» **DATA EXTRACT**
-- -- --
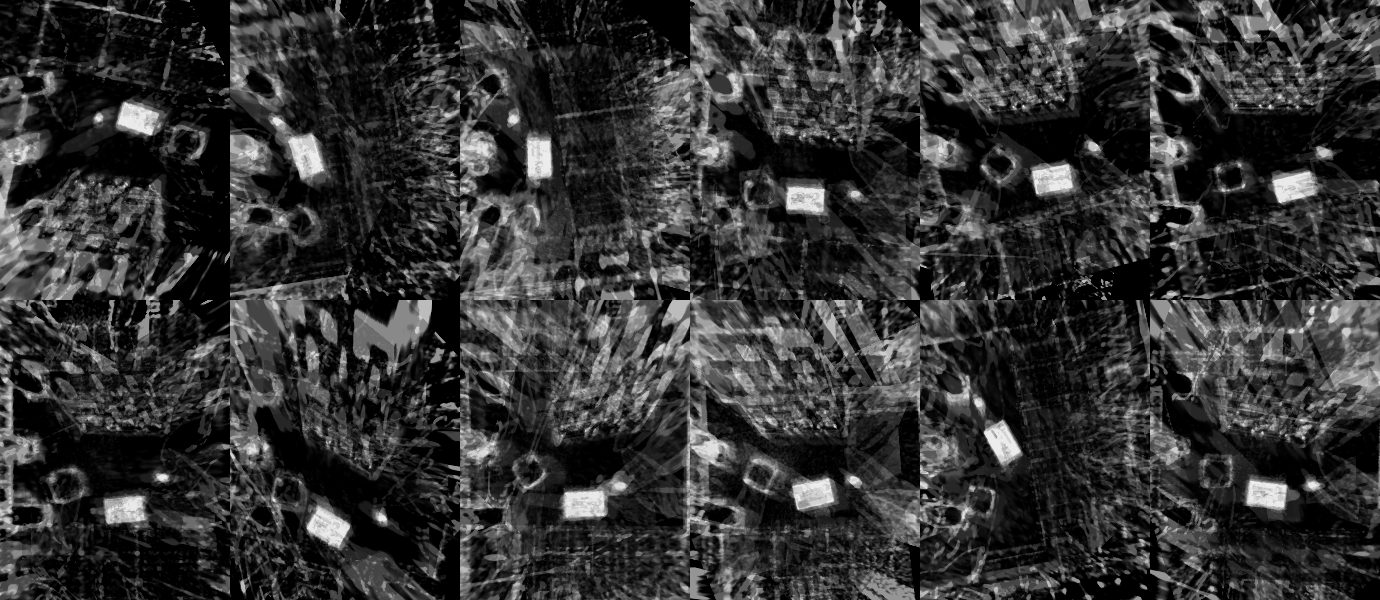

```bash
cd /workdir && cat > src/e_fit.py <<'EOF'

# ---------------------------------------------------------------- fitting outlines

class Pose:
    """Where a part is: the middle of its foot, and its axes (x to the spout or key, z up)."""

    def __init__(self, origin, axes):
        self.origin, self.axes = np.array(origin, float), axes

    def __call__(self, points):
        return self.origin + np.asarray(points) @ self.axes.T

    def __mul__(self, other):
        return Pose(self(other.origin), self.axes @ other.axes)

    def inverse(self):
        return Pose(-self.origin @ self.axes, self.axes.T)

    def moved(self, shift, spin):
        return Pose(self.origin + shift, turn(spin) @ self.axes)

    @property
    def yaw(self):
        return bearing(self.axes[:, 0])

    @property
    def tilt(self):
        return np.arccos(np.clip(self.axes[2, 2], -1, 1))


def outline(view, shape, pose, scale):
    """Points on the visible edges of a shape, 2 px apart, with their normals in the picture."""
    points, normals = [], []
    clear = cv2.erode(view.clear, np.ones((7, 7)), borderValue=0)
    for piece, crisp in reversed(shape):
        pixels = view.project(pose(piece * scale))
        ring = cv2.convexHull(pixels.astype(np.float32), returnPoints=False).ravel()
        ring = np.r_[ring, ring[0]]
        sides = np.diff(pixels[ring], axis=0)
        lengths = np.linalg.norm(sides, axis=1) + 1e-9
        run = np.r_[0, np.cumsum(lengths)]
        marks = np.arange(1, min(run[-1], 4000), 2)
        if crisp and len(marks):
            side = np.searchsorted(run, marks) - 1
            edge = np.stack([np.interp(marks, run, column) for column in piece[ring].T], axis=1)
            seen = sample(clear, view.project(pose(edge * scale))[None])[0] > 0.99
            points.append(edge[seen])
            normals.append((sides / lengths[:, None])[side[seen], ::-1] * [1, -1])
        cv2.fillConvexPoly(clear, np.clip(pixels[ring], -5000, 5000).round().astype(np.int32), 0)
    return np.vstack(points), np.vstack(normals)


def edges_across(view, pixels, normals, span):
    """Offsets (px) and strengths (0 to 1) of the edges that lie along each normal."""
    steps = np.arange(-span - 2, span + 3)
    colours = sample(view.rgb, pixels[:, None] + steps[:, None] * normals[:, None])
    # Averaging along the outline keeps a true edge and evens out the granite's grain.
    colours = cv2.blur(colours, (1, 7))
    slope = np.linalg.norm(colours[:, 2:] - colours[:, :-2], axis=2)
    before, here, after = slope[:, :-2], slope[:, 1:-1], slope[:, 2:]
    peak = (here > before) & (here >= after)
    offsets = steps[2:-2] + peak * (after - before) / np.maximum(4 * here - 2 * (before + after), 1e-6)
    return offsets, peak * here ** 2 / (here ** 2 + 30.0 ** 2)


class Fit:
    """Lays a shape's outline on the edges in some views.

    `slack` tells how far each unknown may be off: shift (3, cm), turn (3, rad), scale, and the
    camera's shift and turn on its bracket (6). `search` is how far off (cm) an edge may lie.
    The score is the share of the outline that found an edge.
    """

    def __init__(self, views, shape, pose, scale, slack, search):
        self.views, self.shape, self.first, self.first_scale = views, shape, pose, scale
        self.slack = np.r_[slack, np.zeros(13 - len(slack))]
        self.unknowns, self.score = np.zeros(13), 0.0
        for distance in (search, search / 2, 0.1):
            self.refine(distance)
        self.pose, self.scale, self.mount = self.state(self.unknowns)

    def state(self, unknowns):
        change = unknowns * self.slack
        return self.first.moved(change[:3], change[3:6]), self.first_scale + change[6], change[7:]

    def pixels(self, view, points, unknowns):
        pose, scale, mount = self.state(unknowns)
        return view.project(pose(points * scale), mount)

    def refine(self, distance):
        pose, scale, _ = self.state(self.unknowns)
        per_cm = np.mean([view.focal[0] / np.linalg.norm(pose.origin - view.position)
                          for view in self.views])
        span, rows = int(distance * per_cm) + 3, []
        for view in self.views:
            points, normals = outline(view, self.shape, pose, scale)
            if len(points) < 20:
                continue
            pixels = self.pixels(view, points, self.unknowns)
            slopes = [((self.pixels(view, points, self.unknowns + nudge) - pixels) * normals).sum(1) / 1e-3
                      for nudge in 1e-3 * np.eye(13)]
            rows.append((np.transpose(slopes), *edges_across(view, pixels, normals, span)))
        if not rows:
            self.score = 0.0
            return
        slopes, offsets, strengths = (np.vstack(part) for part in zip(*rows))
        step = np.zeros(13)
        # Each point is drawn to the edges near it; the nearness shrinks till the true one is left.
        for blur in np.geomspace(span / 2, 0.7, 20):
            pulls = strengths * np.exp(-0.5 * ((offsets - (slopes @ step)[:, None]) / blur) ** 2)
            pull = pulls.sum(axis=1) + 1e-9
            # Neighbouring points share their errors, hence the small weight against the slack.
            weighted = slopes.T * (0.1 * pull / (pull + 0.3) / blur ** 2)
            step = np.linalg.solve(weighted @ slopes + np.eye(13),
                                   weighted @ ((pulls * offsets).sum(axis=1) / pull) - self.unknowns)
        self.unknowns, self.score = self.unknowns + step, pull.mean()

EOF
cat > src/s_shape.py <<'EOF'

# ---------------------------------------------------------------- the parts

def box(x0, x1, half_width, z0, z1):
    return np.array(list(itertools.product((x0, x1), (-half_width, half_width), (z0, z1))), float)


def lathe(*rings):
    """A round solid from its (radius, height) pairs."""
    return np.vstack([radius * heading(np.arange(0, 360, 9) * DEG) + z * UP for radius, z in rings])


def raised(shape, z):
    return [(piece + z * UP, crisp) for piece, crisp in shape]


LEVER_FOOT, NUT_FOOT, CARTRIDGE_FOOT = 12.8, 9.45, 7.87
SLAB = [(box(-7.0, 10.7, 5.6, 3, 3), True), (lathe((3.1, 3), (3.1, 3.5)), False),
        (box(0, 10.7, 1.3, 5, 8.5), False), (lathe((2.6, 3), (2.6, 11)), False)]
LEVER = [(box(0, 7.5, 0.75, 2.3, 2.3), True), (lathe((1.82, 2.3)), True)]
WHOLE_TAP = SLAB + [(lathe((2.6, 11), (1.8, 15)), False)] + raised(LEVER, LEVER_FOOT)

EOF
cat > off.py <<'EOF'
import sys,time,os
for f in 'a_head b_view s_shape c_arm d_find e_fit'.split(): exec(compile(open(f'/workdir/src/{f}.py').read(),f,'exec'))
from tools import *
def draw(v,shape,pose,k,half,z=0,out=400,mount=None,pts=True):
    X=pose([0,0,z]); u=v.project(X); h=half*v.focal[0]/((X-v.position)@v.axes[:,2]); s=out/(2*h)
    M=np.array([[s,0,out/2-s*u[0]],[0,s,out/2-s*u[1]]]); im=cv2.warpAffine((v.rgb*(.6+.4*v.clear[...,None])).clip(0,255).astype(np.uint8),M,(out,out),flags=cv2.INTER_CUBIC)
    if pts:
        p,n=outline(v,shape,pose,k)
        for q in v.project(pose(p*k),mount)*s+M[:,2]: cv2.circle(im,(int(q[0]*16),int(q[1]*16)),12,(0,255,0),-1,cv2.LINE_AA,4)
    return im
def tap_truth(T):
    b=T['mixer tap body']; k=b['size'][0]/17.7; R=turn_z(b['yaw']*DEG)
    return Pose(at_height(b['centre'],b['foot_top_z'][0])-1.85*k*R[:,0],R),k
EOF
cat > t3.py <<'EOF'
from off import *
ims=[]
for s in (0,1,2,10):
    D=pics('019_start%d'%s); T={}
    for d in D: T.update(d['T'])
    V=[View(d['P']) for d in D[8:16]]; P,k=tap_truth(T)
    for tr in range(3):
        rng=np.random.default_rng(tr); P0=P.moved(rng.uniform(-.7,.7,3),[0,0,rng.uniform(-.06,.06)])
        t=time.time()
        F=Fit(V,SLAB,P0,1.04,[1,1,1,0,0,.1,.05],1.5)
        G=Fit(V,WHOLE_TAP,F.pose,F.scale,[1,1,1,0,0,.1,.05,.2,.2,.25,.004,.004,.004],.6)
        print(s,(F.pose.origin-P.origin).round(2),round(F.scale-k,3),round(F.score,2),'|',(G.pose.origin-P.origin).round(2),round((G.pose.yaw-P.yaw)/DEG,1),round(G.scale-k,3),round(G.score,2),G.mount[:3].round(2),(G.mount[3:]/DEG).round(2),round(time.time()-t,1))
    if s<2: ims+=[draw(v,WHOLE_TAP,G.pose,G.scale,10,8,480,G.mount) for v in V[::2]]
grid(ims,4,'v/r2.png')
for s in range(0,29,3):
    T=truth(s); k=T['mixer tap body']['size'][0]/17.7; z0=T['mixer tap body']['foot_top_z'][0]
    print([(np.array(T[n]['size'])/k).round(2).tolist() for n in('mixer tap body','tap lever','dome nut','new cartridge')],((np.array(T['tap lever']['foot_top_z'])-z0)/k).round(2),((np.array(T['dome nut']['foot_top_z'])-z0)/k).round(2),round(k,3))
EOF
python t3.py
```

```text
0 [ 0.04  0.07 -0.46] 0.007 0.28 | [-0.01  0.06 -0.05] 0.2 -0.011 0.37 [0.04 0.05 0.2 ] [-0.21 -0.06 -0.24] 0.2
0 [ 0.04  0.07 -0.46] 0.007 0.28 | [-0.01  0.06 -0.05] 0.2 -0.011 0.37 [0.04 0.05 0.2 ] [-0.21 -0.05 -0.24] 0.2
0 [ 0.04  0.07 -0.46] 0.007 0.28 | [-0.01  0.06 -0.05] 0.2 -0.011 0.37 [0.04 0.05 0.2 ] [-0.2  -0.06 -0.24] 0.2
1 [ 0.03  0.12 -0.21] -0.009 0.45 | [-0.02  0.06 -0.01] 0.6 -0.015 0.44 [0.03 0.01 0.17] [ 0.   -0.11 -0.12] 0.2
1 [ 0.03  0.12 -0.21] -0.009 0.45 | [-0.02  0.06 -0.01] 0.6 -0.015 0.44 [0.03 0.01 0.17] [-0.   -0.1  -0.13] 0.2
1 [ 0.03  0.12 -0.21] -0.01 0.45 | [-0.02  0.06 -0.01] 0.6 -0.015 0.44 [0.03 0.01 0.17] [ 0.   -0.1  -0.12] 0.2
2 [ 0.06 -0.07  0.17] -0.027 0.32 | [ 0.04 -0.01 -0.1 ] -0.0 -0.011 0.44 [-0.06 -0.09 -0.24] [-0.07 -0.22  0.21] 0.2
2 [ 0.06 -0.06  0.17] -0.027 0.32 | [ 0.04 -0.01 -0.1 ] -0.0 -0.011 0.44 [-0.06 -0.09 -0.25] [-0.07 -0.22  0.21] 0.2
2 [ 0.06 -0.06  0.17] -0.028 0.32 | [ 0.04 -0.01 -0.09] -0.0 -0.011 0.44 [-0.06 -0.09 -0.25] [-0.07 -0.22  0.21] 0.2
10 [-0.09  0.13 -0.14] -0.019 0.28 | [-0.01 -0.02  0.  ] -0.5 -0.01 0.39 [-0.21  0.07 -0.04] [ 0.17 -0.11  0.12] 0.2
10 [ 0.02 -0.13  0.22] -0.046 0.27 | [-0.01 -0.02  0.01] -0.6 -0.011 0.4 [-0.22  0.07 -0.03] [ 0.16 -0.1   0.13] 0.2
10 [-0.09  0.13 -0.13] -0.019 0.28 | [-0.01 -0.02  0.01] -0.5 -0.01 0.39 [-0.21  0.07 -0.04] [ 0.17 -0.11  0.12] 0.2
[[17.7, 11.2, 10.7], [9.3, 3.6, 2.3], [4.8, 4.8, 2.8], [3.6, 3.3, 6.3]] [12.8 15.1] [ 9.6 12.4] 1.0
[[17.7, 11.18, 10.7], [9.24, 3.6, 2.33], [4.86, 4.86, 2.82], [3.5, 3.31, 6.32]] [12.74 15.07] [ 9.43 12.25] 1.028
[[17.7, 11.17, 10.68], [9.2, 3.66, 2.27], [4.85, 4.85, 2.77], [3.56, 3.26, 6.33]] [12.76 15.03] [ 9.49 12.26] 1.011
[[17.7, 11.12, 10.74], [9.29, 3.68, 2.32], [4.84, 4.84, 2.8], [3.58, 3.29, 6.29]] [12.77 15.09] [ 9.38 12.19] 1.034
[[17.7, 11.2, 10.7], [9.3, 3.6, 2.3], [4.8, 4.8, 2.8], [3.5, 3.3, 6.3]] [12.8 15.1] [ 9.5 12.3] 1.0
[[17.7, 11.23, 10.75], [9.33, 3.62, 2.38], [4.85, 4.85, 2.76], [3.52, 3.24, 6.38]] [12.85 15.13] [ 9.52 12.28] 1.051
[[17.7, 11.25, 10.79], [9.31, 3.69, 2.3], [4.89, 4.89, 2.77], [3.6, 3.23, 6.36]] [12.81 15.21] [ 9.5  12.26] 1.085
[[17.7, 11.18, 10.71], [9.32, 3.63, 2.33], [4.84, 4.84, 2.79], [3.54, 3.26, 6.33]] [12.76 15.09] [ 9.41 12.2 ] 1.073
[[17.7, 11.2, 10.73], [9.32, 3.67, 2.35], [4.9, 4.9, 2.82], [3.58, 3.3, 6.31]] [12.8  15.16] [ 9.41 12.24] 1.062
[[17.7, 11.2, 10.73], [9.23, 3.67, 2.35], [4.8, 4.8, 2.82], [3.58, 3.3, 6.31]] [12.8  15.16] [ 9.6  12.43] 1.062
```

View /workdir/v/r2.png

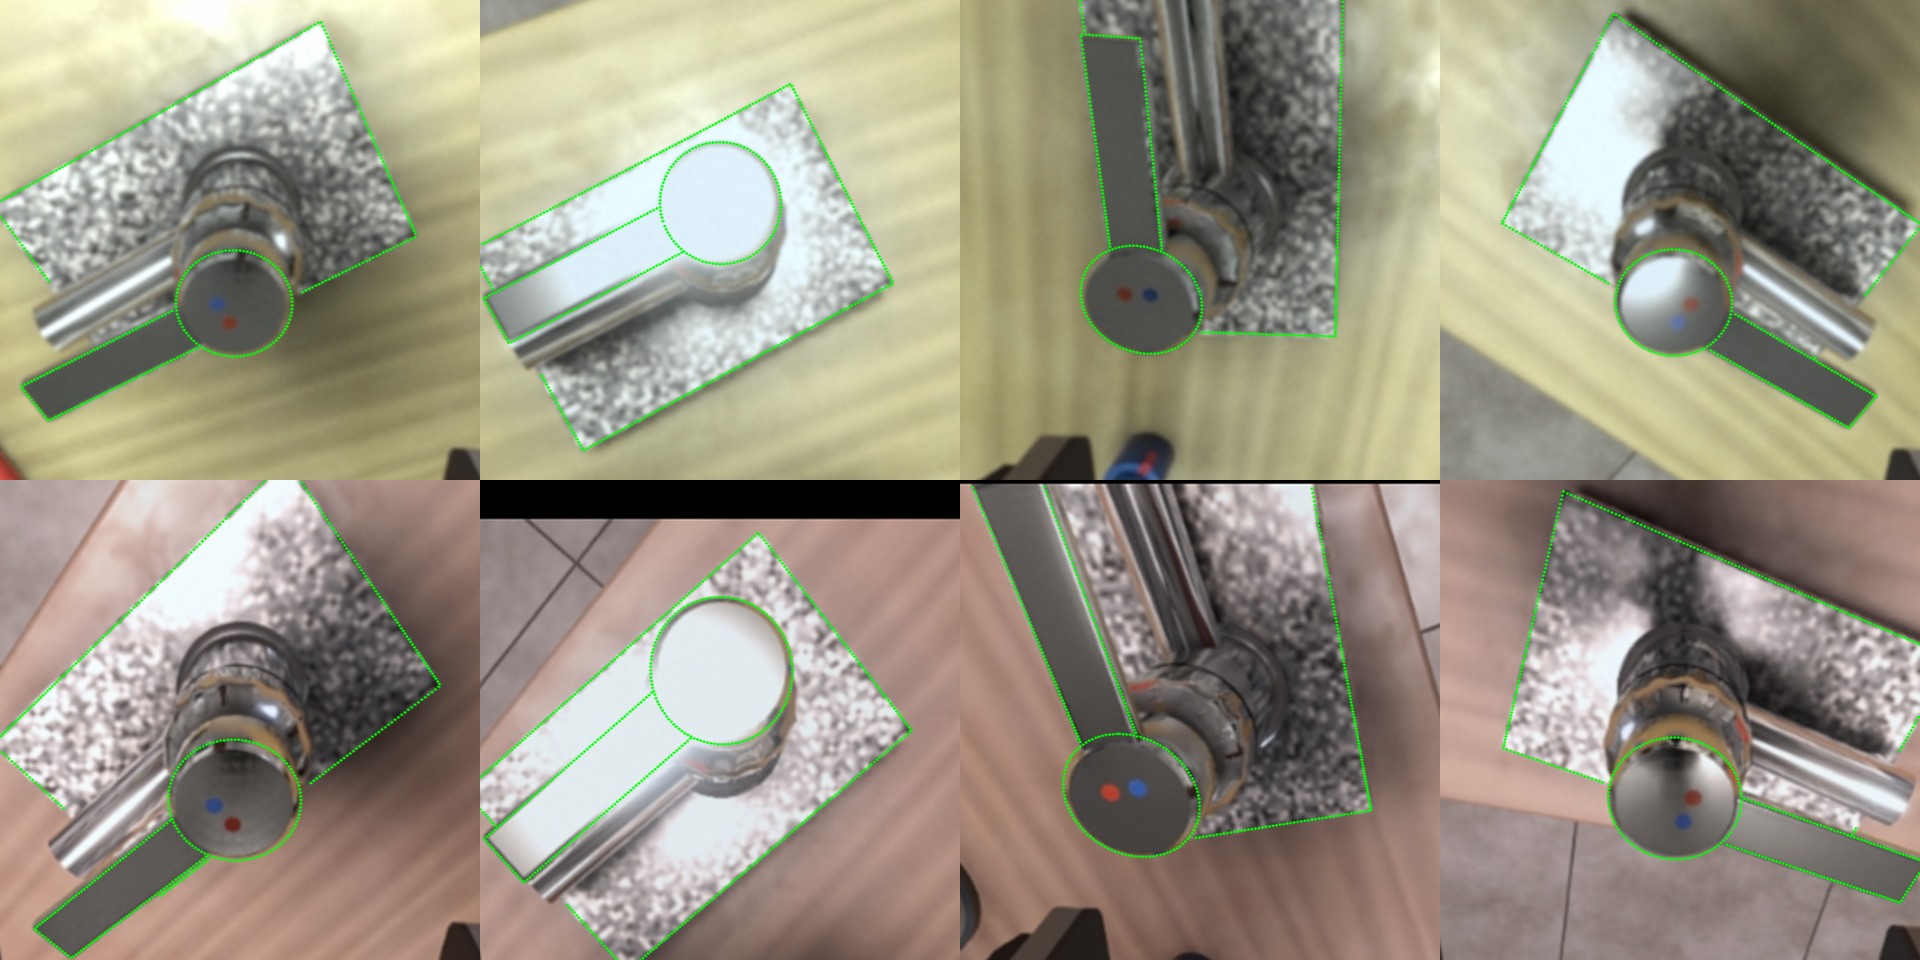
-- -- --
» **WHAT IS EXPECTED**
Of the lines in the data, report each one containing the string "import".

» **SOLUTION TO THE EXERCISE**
import sys,time,os
from tools import *
from off import *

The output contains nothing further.